L’étude débouche sur plusieurs objectifs concrets pour améliorer la situation, déclinés en 25 pistes d’action. Ce qui en ressort ? Il faut accorder davantage de temps aux soignants lorsqu’ils prennent en charge ce type de patients. Ces personnes ont besoin de temps pour comprendre, apprendre ou s’adapter. Face à des médecins et des infirmiers trop pressés, la relation thérapeutique est d’emblée mise en difficulté, souligne l’étude du KCE. Pour faciliter la disponibilité des professionnels de santé pendant les consultations et les visites, il faudrait prévoir des prestations de plus longue durée, recommande notamment le Centre fédéral d’expertise.
Du “win-win”
Les chercheurs soulignent aussi le rôle central de l’entourage de ces patients particuliers : si les proches ne peuvent pas se libérer pour préparer la personne à une visite médicale, la rassurer, lui expliquer à l’avance ce qui va se passer, cela renforce la difficulté d’accès aux soins.
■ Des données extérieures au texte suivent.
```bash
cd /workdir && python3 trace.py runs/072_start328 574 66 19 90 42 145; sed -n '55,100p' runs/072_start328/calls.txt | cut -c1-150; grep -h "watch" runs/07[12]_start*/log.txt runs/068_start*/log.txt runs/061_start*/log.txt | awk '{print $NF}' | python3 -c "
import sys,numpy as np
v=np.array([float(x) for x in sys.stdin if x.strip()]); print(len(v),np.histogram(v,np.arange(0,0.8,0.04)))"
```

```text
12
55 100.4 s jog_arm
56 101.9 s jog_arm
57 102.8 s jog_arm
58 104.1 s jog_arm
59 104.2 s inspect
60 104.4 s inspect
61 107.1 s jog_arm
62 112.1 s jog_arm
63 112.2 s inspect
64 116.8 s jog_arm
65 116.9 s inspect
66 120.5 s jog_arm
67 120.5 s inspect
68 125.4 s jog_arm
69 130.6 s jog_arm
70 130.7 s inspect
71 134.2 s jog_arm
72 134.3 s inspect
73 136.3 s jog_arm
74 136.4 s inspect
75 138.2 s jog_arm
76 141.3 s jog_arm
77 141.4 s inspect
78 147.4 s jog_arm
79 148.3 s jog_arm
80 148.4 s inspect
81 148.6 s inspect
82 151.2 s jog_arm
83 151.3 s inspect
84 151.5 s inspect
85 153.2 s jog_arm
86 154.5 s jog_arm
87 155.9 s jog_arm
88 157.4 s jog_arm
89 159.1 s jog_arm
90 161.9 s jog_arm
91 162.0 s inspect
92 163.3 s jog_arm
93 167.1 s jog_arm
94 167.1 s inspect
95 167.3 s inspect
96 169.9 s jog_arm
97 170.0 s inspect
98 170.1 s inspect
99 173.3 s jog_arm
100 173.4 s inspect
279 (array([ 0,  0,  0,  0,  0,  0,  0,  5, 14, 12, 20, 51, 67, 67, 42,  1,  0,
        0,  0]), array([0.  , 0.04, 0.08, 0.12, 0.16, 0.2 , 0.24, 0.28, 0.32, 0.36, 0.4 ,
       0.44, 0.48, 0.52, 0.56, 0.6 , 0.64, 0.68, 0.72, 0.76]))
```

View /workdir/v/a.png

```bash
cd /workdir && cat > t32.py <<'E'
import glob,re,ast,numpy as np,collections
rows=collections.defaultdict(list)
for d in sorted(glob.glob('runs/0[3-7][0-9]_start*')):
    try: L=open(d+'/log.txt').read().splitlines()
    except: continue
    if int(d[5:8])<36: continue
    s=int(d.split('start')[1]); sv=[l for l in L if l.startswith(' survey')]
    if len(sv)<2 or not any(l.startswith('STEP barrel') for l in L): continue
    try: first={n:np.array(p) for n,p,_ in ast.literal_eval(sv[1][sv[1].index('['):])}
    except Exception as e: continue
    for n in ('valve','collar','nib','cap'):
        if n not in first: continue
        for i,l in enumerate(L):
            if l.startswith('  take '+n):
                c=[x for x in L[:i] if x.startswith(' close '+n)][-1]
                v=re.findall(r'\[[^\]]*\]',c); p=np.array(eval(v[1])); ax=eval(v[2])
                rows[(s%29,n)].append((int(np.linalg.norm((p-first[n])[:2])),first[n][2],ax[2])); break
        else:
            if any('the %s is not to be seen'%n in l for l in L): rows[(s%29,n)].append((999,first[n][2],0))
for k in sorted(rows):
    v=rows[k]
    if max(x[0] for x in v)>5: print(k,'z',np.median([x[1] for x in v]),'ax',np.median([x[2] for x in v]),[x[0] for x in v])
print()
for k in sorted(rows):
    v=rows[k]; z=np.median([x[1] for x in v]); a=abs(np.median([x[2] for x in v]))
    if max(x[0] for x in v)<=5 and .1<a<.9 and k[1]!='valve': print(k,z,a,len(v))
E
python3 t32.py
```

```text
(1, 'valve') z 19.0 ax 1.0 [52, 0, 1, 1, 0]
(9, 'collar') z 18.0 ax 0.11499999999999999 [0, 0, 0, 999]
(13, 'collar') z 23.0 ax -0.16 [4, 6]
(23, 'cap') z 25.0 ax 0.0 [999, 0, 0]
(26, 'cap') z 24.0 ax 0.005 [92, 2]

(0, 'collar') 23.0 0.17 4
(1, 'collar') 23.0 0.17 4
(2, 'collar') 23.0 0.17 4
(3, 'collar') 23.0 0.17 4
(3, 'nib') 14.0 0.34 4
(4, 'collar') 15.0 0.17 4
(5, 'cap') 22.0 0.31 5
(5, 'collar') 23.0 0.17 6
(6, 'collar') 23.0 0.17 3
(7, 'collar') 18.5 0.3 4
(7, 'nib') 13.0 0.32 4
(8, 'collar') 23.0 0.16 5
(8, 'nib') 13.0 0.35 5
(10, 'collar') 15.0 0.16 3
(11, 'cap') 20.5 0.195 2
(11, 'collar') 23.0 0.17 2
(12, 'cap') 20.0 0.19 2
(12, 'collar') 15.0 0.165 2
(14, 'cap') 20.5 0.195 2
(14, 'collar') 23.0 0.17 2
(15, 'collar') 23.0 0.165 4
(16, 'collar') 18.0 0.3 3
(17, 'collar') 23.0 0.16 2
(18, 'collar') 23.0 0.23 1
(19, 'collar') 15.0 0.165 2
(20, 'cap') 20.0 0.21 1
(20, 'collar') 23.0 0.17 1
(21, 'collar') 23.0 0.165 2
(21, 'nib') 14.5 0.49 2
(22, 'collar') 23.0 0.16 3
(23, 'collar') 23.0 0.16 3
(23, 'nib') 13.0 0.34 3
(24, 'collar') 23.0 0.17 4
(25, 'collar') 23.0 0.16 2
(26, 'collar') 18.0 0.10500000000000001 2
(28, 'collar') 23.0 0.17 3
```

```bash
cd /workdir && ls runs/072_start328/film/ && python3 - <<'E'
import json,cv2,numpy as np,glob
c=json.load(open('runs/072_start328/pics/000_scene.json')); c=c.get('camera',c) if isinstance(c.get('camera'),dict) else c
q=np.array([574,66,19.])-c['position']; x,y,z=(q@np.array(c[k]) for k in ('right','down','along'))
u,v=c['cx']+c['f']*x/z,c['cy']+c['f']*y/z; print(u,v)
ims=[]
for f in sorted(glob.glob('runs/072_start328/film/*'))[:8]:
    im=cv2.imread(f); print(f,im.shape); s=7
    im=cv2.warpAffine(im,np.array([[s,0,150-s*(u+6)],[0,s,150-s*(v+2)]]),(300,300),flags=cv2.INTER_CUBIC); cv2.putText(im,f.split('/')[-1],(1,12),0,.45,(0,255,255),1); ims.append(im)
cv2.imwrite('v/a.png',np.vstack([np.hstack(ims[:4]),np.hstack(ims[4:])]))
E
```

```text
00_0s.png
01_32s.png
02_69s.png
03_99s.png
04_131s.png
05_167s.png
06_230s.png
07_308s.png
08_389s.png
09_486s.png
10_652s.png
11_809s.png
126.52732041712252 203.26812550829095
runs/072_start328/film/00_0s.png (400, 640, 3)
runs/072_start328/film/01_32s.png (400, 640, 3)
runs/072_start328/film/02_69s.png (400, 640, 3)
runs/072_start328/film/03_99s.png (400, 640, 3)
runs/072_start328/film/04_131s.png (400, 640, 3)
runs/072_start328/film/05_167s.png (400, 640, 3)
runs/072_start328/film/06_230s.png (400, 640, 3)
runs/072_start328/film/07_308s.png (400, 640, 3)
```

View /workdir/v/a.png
Autre constat essentiel : la plupart des obstacles recensés au cours de l’étude se dressent aussi devant de nombreuses autres personnes dont les capacités personnelles (intellectuelles mais aussi physiques, culturelles, cognitives…) ne permettent pas d’accéder pleinement aux services existants. Une grande partie des solutions proposées pourrait donc être bénéfique pour une part bien plus large de la population. D’où la mise en avant des concepts d'”aménagements raisonnables” et de “conception universelle”, qui visent, finalement à modifier l’espace public et les règles pour les rendre adaptés aux besoins de tous, avec ou sans handicap intellectuel ou moteur, avec ou sans landau, avec ou sans chaise roulante ou tribune… Bref, des solutions “win-win” pour l’ensemble de la société.